最終日という事もあって、日曜の23時なのに店内は人で一杯だった。それも、どうやら僕と同年代の30代のお客さんが多いように思う。店員さんに許可を貰って、店内を沢山撮影させて貰った。同じように携帯やデジカメで撮影をしている人が沢山居る。思い出作りにと、片っ端からゲームを遊んでいるお客さんが居る。バッティング場の前で、遊んでいる人をじっと眺めている人が居る。ビリヤード場、卓球場は大勢の人で埋まっていた。スタッフも懐かしい常連さん達と、思い思いに談笑している。
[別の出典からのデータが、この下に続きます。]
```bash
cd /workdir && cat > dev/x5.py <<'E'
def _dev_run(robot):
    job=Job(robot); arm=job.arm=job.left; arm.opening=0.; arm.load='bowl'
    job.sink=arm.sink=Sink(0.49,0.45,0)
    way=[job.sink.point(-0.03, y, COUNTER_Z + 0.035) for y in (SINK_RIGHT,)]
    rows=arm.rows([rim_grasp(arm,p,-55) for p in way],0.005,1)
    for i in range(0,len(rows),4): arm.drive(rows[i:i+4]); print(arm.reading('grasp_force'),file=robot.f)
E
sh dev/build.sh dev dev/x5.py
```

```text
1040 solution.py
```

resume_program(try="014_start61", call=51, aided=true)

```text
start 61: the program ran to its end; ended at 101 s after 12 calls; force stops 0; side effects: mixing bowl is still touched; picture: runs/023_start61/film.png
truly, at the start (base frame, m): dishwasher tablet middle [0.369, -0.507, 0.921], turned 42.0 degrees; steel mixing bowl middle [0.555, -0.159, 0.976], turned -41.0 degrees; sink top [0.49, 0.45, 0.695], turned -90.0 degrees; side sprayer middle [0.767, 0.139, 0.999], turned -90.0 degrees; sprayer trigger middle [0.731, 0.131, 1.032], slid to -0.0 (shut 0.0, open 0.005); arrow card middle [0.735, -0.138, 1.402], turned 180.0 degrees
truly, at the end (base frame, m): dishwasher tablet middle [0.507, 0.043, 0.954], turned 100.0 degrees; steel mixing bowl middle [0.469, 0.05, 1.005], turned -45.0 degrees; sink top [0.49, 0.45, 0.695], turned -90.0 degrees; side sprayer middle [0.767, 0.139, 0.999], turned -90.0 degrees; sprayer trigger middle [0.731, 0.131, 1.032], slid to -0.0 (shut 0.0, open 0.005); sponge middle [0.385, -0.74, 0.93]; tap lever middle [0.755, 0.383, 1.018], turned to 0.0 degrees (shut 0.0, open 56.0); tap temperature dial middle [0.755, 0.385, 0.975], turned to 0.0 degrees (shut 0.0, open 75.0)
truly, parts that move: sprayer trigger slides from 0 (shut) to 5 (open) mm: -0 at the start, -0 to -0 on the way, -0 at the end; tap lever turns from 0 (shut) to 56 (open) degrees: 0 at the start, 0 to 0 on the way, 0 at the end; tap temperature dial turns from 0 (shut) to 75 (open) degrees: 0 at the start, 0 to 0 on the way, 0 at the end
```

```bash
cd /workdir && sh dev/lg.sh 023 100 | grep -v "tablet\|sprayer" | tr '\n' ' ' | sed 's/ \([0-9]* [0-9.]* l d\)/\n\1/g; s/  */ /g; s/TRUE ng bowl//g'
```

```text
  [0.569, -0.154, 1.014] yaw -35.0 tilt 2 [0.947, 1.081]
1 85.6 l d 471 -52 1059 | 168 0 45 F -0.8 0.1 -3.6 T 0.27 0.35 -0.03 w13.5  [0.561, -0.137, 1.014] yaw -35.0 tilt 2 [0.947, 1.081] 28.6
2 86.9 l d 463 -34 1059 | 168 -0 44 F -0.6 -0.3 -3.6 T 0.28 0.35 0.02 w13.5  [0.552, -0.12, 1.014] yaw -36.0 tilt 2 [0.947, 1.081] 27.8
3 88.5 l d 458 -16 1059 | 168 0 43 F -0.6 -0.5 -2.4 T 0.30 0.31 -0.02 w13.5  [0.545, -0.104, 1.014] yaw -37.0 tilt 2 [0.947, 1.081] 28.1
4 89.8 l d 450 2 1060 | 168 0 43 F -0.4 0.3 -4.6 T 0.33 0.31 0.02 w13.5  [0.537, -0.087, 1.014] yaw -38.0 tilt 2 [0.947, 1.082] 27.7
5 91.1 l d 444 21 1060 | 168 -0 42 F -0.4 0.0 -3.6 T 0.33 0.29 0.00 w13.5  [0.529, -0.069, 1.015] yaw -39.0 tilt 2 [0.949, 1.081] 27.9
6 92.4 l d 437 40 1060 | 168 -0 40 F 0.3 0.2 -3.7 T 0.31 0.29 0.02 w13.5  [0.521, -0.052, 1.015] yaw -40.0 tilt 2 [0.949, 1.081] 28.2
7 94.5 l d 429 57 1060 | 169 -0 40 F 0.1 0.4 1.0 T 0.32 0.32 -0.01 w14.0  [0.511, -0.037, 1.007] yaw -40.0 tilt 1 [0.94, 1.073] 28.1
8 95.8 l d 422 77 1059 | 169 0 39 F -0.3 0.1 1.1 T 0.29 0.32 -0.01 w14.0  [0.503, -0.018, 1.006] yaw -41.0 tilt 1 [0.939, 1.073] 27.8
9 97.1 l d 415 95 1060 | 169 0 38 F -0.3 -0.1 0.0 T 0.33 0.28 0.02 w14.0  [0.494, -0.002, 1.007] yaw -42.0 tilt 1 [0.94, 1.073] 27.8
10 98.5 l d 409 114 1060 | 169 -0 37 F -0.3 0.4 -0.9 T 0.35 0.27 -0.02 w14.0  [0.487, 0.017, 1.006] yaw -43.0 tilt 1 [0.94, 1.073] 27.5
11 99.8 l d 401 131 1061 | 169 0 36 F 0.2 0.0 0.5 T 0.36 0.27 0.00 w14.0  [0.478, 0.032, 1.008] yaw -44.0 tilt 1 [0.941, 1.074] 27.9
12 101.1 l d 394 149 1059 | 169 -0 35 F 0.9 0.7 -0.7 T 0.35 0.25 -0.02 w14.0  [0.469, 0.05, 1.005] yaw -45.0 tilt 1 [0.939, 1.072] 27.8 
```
だが、そんな中でショックな言葉を耳にした。通りすがりの若いお客さんが、「キタバチがこんな賑わってるん、初めて見たわ」と呟いたのだ。僕が知っているキタバチは、いつでもお客さんが一杯だった。賑やかで楽しかった思い出しかないのだ。これが時代の流れなんだろうか。
折角なので、バッティングセンターでも遊んでみた。体調もボロボロなので、90kmでチャレンジするものの前に飛ばず。2ゲームやって、ヒット性の当たりは1本という情けない結果に終わった。何か体のあちこちが痛い。手の平にも痣が出来た。か弱すぎる。
0時前、メダルコーナーの電気が落とされた。続いて、レトロゲームコーナーのドアが閉められた。青春の思い出の地が、緩やかに終わって行く。恐らくこんな味のある施設、二つと無いだろう。奇跡的なバランスで40年間も多くのお客さんを楽しませた、北白川バッティングセンター。ただただ切ない。0時半、僕は店を後にした。
長い間、本当にお世話になりました。有難う、さようなら、北白川バッティングセンター。